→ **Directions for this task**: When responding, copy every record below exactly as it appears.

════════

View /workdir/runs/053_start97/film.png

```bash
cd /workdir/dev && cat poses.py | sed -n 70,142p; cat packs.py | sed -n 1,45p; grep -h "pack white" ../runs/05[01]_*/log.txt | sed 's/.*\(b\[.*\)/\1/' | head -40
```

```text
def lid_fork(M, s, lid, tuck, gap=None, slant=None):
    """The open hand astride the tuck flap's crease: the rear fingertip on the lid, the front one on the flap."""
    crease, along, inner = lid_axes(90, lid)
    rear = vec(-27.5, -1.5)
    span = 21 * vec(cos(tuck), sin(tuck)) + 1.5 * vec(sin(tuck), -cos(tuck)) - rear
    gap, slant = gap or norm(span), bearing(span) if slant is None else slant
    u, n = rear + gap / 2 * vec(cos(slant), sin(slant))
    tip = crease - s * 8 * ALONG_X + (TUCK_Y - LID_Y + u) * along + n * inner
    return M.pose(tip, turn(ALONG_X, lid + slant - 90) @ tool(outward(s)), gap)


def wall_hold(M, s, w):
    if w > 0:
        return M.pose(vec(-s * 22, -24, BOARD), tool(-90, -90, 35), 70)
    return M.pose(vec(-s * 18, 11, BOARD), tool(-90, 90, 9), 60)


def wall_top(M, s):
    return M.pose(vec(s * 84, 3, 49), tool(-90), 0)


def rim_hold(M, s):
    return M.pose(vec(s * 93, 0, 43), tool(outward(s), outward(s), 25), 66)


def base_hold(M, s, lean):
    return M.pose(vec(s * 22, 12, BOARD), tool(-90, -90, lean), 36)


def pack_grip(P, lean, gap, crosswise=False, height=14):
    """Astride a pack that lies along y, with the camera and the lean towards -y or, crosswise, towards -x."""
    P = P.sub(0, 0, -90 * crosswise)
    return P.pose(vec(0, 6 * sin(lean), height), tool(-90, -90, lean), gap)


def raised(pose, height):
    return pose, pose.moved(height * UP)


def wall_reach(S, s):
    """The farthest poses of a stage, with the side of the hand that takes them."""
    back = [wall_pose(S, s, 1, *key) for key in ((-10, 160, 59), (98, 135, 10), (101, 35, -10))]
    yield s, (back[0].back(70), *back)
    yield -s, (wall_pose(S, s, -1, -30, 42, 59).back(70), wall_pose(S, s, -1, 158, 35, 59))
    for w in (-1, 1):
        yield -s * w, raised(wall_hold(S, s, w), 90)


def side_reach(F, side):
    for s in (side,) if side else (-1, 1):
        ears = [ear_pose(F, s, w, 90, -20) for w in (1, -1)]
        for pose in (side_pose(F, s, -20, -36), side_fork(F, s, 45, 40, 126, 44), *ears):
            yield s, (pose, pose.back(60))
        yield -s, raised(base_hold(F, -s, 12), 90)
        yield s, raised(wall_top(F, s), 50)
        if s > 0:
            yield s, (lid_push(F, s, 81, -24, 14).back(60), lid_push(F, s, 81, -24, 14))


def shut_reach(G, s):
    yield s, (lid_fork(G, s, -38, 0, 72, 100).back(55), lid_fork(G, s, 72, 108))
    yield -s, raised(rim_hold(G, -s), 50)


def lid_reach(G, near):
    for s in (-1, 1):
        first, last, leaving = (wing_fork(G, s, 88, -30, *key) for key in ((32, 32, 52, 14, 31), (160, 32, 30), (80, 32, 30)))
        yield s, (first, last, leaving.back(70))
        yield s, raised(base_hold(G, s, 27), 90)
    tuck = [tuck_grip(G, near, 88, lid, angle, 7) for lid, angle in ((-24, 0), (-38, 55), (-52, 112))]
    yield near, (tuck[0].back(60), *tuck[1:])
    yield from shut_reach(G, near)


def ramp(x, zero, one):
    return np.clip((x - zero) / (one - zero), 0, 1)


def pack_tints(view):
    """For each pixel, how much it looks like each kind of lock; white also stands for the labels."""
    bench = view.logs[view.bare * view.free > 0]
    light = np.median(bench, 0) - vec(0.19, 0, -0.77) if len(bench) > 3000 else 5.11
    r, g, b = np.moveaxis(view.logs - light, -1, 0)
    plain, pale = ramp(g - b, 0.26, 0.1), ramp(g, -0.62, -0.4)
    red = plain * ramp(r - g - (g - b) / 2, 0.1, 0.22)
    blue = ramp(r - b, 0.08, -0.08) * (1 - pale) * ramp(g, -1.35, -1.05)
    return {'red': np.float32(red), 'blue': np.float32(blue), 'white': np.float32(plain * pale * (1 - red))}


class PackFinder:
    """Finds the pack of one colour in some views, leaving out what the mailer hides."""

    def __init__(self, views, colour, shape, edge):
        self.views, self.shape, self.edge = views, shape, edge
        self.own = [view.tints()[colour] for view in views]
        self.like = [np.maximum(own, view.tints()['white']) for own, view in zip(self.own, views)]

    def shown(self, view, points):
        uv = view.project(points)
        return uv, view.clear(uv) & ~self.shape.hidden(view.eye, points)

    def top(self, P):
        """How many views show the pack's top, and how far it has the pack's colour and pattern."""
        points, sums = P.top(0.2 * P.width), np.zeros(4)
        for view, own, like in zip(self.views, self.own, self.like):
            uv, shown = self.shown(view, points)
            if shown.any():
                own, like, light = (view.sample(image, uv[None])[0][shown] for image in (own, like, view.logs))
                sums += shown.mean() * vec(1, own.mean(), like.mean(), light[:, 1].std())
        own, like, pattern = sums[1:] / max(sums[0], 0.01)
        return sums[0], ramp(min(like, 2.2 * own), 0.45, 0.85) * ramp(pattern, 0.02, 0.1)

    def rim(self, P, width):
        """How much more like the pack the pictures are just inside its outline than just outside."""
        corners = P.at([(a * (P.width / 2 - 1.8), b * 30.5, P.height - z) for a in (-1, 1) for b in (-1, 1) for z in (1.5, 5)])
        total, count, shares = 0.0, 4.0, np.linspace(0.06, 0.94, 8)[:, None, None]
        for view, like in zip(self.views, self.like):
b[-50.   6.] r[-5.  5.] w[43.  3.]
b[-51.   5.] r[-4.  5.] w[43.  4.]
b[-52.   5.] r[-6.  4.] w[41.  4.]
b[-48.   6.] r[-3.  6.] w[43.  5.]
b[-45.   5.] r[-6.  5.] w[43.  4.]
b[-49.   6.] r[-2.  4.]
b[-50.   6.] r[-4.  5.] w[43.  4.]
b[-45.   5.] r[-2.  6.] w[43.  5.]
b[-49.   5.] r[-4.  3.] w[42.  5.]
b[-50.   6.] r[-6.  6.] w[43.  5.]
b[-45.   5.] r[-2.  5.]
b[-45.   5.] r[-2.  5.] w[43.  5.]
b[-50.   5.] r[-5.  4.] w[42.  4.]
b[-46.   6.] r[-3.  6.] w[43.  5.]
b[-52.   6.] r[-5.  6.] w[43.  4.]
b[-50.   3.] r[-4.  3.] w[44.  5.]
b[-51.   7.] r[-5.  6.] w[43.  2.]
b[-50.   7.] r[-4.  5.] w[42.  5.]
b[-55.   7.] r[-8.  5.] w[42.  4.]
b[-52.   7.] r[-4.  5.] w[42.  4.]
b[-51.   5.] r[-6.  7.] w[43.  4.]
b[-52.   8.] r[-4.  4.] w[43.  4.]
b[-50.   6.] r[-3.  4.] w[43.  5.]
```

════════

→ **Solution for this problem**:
View /workdir/runs/053_start97/film.png

```bash
cd /workdir/dev && cat poses.py | sed -n 70,142p; cat packs.py | sed -n 1,45p; grep -h "pack white" ../runs/05[01]_*/log.txt | sed 's/.*\(b\[.*\)/\1/' | head -40
```

```text
def lid_fork(M, s, lid, tuck, gap=None, slant=None):
    """The open hand astride the tuck flap's crease: the rear fingertip on the lid, the front one on the flap."""
    crease, along, inner = lid_axes(90, lid)
    rear = vec(-27.5, -1.5)
    span = 21 * vec(cos(tuck), sin(tuck)) + 1.5 * vec(sin(tuck), -cos(tuck)) - rear
    gap, slant = gap or norm(span), bearing(span) if slant is None else slant
    u, n = rear + gap / 2 * vec(cos(slant), sin(slant))
    tip = crease - s * 8 * ALONG_X + (TUCK_Y - LID_Y + u) * along + n * inner
    return M.pose(tip, turn(ALONG_X, lid + slant - 90) @ tool(outward(s)), gap)


def wall_hold(M, s, w):
    if w > 0:
        return M.pose(vec(-s * 22, -24, BOARD), tool(-90, -90, 35), 70)
    return M.pose(vec(-s * 18, 11, BOARD), tool(-90, 90, 9), 60)


def wall_top(M, s):
    return M.pose(vec(s * 84, 3, 49), tool(-90), 0)


def rim_hold(M, s):
    return M.pose(vec(s * 93, 0, 43), tool(outward(s), outward(s), 25), 66)


def base_hold(M, s, lean):
    return M.pose(vec(s * 22, 12, BOARD), tool(-90, -90, lean), 36)


def pack_grip(P, lean, gap, crosswise=False, height=14):
    """Astride a pack that lies along y, with the camera and the lean towards -y or, crosswise, towards -x."""
    P = P.sub(0, 0, -90 * crosswise)
    return P.pose(vec(0, 6 * sin(lean), height), tool(-90, -90, lean), gap)


def raised(pose, height):
    return pose, pose.moved(height * UP)


def wall_reach(S, s):
    """The farthest poses of a stage, with the side of the hand that takes them."""
    back = [wall_pose(S, s, 1, *key) for key in ((-10, 160, 59), (98, 135, 10), (101, 35, -10))]
    yield s, (back[0].back(70), *back)
    yield -s, (wall_pose(S, s, -1, -30, 42, 59).back(70), wall_pose(S, s, -1, 158, 35, 59))
    for w in (-1, 1):
        yield -s * w, raised(wall_hold(S, s, w), 90)


def side_reach(F, side):
    for s in (side,) if side else (-1, 1):
        ears = [ear_pose(F, s, w, 90, -20) for w in (1, -1)]
        for pose in (side_pose(F, s, -20, -36), side_fork(F, s, 45, 40, 126, 44), *ears):
            yield s, (pose, pose.back(60))
        yield -s, raised(base_hold(F, -s, 12), 90)
        yield s, raised(wall_top(F, s), 50)
        if s > 0:
            yield s, (lid_push(F, s, 81, -24, 14).back(60), lid_push(F, s, 81, -24, 14))


def shut_reach(G, s):
    yield s, (lid_fork(G, s, -38, 0, 72, 100).back(55), lid_fork(G, s, 72, 108))
    yield -s, raised(rim_hold(G, -s), 50)


def lid_reach(G, near):
    for s in (-1, 1):
        first, last, leaving = (wing_fork(G, s, 88, -30, *key) for key in ((32, 32, 52, 14, 31), (160, 32, 30), (80, 32, 30)))
        yield s, (first, last, leaving.back(70))
        yield s, raised(base_hold(G, s, 27), 90)
    tuck = [tuck_grip(G, near, 88, lid, angle, 7) for lid, angle in ((-24, 0), (-38, 55), (-52, 112))]
    yield near, (tuck[0].back(60), *tuck[1:])
    yield from shut_reach(G, near)


def ramp(x, zero, one):
    return np.clip((x - zero) / (one - zero), 0, 1)


def pack_tints(view):
    """For each pixel, how much it looks like each kind of lock; white also stands for the labels."""
    bench = view.logs[view.bare * view.free > 0]
    light = np.median(bench, 0) - vec(0.19, 0, -0.77) if len(bench) > 3000 else 5.11
    r, g, b = np.moveaxis(view.logs - light, -1, 0)
    plain, pale = ramp(g - b, 0.26, 0.1), ramp(g, -0.62, -0.4)
    red = plain * ramp(r - g - (g - b) / 2, 0.1, 0.22)
    blue = ramp(r - b, 0.08, -0.08) * (1 - pale) * ramp(g, -1.35, -1.05)
    return {'red': np.float32(red), 'blue': np.float32(blue), 'white': np.float32(plain * pale * (1 - red))}


class PackFinder:
    """Finds the pack of one colour in some views, leaving out what the mailer hides."""

    def __init__(self, views, colour, shape, edge):
        self.views, self.shape, self.edge = views, shape, edge
        self.own = [view.tints()[colour] for view in views]
        self.like = [np.maximum(own, view.tints()['white']) for own, view in zip(self.own, views)]

    def shown(self, view, points):
        uv = view.project(points)
        return uv, view.clear(uv) & ~self.shape.hidden(view.eye, points)

    def top(self, P):
        """How many views show the pack's top, and how far it has the pack's colour and pattern."""
        points, sums = P.top(0.2 * P.width), np.zeros(4)
        for view, own, like in zip(self.views, self.own, self.like):
            uv, shown = self.shown(view, points)
            if shown.any():
                own, like, light = (view.sample(image, uv[None])[0][shown] for image in (own, like, view.logs))
                sums += shown.mean() * vec(1, own.mean(), like.mean(), light[:, 1].std())
        own, like, pattern = sums[1:] / max(sums[0], 0.01)
        return sums[0], ramp(min(like, 2.2 * own), 0.45, 0.85) * ramp(pattern, 0.02, 0.1)

    def rim(self, P, width):
        """How much more like the pack the pictures are just inside its outline than just outside."""
        corners = P.at([(a * (P.width / 2 - 1.8), b * 30.5, P.height - z) for a in (-1, 1) for b in (-1, 1) for z in (1.5, 5)])
        total, count, shares = 0.0, 4.0, np.linspace(0.06, 0.94, 8)[:, None, None]
        for view, like in zip(self.views, self.like):
b[-50.   6.] r[-5.  5.] w[43.  3.]
b[-51.   5.] r[-4.  5.] w[43.  4.]
b[-52.   5.] r[-6.  4.] w[41.  4.]
b[-48.   6.] r[-3.  6.] w[43.  5.]
b[-45.   5.] r[-6.  5.] w[43.  4.]
b[-49.   6.] r[-2.  4.]
b[-50.   6.] r[-4.  5.] w[43.  4.]
b[-45.   5.] r[-2.  6.] w[43.  5.]
b[-49.   5.] r[-4.  3.] w[42.  5.]
b[-50.   6.] r[-6.  6.] w[43.  5.]
b[-45.   5.] r[-2.  5.]
b[-45.   5.] r[-2.  5.] w[43.  5.]
b[-50.   5.] r[-5.  4.] w[42.  4.]
b[-46.   6.] r[-3.  6.] w[43.  5.]
b[-52.   6.] r[-5.  6.] w[43.  4.]
b[-50.   3.] r[-4.  3.] w[44.  5.]
b[-51.   7.] r[-5.  6.] w[43.  2.]
b[-50.   7.] r[-4.  5.] w[42.  5.]
b[-55.   7.] r[-8.  5.] w[42.  4.]
b[-52.   7.] r[-4.  5.] w[42.  4.]
b[-51.   5.] r[-6.  7.] w[43.  4.]
b[-52.   8.] r[-4.  4.] w[43.  4.]
b[-50.   6.] r[-3.  4.] w[43.  5.]
```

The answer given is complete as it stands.